バラバシのScale-free networkの話もある.特に成長と優先的成長という点を評価している.
ただ,内容から察するにSmall-world networkにおけるショートカットのパスがあるノードが,Scale-free networkにおけるハブに対応するようだ.
9章の生態系をネットワークとして考える,の冒頭.日本人が科学的な調査のためなら,相当数のクジラを捕獲してもよい.また,ミンククジラは増加しており,それによって他の魚類が減少している,という論理展開に対して,痛烈に批判する.
複雑な生態系ネットワークを考慮するとそんなこと,簡単に否,であるこごは分かるはずだ,と.
10章,物理学で「流行」の謎を解く,は面白かった.ランダウらがKGBに捉えられたものの,実験物理学者のピヨトル・カピッツアの進言によって釈放された超流動に関するくだりも興味深い.超流動の現象を説明できそうな物理学者はランダウしかいない,と.

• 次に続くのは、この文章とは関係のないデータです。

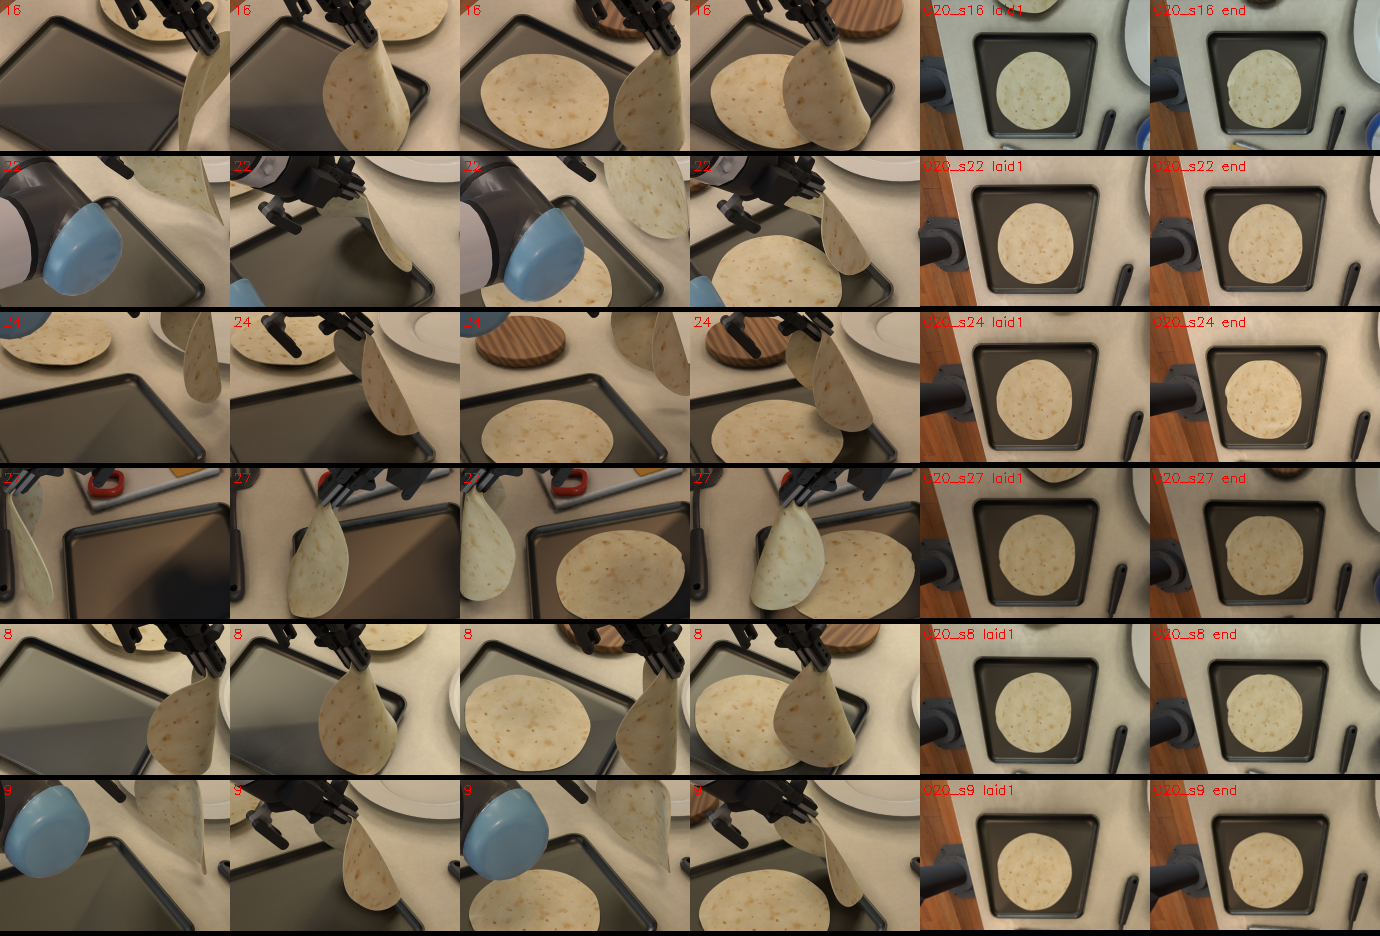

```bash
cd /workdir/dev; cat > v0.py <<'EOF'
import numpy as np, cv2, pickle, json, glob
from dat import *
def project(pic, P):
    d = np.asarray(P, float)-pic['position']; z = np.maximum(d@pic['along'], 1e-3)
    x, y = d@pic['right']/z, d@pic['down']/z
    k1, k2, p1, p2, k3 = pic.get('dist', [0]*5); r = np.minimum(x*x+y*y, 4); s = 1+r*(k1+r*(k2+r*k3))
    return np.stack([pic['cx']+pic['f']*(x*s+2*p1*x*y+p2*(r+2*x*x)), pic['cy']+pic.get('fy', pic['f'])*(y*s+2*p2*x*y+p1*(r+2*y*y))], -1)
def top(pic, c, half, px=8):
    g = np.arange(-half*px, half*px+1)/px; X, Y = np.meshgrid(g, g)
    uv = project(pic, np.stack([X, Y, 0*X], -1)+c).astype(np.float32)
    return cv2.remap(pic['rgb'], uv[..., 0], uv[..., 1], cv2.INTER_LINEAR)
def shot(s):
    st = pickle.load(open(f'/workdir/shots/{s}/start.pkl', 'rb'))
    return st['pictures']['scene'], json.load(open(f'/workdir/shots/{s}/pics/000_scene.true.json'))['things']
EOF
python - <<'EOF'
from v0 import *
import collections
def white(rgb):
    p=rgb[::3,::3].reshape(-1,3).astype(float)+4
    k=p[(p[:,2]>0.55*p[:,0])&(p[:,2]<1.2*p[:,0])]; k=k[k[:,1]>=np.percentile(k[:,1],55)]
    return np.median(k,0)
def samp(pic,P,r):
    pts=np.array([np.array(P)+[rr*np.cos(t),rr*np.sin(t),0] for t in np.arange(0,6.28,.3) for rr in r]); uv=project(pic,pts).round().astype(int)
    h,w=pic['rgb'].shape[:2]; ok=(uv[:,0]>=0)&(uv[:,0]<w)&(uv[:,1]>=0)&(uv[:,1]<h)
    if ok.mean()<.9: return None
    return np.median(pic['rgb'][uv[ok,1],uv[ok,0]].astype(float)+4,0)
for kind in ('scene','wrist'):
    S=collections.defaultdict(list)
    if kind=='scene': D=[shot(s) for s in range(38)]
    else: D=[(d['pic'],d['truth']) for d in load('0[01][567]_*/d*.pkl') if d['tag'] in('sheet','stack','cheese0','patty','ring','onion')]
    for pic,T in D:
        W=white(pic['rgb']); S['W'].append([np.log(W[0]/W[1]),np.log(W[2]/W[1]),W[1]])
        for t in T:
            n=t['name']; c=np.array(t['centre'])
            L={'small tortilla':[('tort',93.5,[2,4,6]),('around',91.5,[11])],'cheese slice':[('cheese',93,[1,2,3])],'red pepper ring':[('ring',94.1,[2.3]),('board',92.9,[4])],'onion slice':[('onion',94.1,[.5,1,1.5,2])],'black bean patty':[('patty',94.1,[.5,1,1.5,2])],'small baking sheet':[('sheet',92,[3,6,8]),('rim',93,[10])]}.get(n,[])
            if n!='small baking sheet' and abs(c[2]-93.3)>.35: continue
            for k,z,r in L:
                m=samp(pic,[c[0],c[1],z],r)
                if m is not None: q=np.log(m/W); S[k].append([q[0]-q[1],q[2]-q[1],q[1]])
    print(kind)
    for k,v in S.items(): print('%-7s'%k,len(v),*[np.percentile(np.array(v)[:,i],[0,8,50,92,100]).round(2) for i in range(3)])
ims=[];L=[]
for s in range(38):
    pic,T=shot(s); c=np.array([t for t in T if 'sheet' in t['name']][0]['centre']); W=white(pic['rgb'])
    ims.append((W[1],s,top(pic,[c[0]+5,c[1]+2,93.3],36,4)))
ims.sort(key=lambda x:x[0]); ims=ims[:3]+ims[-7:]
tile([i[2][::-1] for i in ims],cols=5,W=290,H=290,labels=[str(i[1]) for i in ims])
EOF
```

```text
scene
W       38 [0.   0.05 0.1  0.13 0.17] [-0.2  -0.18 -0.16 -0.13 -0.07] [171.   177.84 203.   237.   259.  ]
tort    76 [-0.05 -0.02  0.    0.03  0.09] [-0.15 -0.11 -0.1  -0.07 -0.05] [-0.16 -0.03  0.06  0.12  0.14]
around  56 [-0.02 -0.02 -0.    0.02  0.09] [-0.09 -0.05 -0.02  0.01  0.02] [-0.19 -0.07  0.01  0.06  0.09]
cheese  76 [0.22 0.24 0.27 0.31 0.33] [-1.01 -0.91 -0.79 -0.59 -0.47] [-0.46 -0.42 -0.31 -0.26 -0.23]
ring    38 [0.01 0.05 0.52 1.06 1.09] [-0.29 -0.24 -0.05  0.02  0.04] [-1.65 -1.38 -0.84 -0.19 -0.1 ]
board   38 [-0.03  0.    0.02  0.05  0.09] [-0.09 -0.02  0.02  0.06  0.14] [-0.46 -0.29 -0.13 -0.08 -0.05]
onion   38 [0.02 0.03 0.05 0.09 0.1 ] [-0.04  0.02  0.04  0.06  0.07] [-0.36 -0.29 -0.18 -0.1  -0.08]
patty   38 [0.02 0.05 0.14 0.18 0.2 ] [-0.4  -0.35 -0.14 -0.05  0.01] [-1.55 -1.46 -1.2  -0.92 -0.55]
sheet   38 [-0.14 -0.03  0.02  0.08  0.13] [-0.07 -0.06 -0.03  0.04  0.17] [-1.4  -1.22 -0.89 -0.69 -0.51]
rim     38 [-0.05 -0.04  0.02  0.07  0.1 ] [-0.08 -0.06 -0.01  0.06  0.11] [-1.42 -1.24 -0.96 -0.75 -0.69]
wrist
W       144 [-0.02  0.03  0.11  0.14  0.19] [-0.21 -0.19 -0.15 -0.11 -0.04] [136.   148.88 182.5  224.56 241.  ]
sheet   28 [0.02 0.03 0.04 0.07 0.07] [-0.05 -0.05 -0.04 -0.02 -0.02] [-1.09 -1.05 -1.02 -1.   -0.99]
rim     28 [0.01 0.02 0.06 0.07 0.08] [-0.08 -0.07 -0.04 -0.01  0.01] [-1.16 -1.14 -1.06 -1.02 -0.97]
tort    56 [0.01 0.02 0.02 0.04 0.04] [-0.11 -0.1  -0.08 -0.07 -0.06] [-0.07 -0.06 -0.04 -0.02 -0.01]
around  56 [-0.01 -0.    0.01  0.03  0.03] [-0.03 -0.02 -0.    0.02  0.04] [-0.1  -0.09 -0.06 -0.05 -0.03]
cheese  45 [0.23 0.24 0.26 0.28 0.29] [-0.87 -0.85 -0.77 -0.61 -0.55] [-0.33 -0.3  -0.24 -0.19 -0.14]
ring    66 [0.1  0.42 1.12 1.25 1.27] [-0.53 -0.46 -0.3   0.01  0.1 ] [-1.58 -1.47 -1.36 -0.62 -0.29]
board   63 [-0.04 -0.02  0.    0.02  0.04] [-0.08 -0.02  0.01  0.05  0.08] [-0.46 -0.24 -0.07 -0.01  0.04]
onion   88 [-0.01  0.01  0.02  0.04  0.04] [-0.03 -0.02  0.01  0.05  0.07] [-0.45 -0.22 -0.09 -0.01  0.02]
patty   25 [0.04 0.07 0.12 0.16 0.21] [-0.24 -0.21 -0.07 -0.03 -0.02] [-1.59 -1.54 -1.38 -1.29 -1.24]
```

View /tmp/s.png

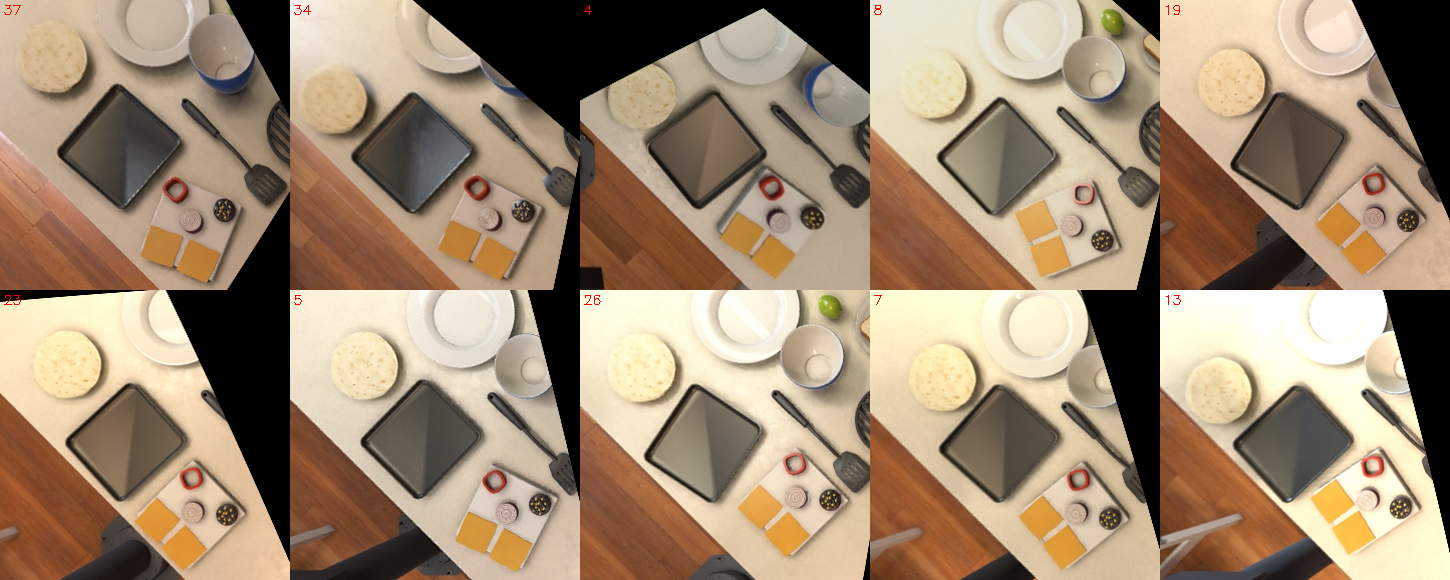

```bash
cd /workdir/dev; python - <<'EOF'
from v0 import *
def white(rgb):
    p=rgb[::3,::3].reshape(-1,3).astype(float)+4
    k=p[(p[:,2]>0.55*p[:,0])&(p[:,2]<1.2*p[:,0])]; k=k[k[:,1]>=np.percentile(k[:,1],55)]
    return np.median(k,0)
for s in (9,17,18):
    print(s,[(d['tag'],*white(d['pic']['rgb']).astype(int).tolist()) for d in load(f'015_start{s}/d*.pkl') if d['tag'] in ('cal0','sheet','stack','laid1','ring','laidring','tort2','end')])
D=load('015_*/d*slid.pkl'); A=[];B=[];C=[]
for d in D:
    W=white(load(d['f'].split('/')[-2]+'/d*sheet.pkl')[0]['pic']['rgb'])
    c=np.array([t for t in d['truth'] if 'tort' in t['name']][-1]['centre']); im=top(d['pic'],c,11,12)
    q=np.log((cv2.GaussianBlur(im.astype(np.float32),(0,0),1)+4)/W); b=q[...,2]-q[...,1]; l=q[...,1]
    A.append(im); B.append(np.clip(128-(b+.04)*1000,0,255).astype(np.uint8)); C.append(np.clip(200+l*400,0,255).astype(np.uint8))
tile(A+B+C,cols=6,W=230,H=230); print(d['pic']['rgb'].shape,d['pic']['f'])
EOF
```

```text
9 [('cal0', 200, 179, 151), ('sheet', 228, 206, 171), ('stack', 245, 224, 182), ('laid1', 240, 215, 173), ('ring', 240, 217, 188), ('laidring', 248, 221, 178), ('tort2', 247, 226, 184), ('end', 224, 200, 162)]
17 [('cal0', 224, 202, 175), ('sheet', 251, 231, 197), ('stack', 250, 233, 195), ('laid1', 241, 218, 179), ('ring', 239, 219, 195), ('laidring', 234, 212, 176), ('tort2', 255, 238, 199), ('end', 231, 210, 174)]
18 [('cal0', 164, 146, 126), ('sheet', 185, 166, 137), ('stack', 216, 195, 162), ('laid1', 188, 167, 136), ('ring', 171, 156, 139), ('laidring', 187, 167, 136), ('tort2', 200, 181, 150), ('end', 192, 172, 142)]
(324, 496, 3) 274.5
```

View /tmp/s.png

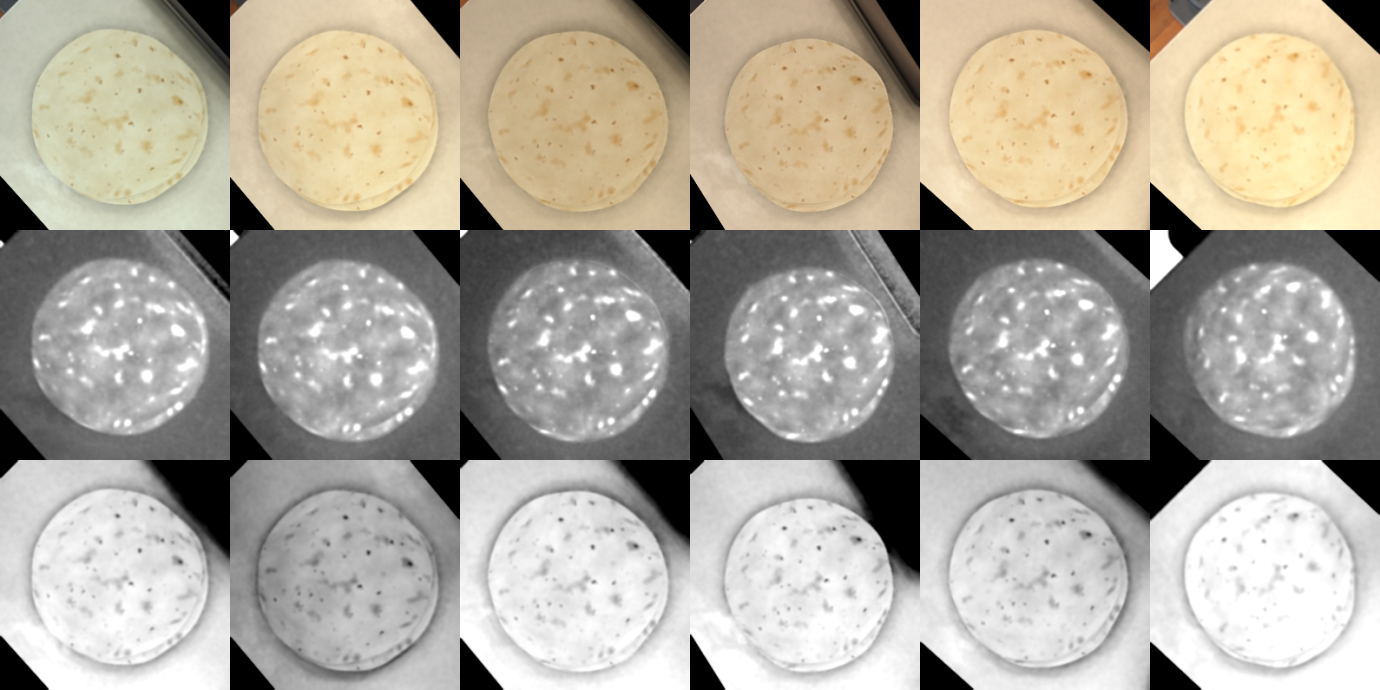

温度によって物質の特性が変化する,相転移.その転移は突然やってくる,それが社会現象ではティッピングポイントと繋がってくる,と滑らかに話を進めるあたり.
さすが,Nature編集者.確固とした科学知識&歴史的背景をベースに,あらゆる事象とつなげてバーッと話を展開して行く.
どうでもいいんだが,小さい頃作家になりたかった.
そのために,日々どうすればいいのかと考えていたら,ある日閃いた.
「ちびまる子ちゃん」の話みたいに,一つの動作,ある短い間の出来事を,いかに長く,面白おかしく伝えられるか,その能力があれば作家に慣れるのではないかと.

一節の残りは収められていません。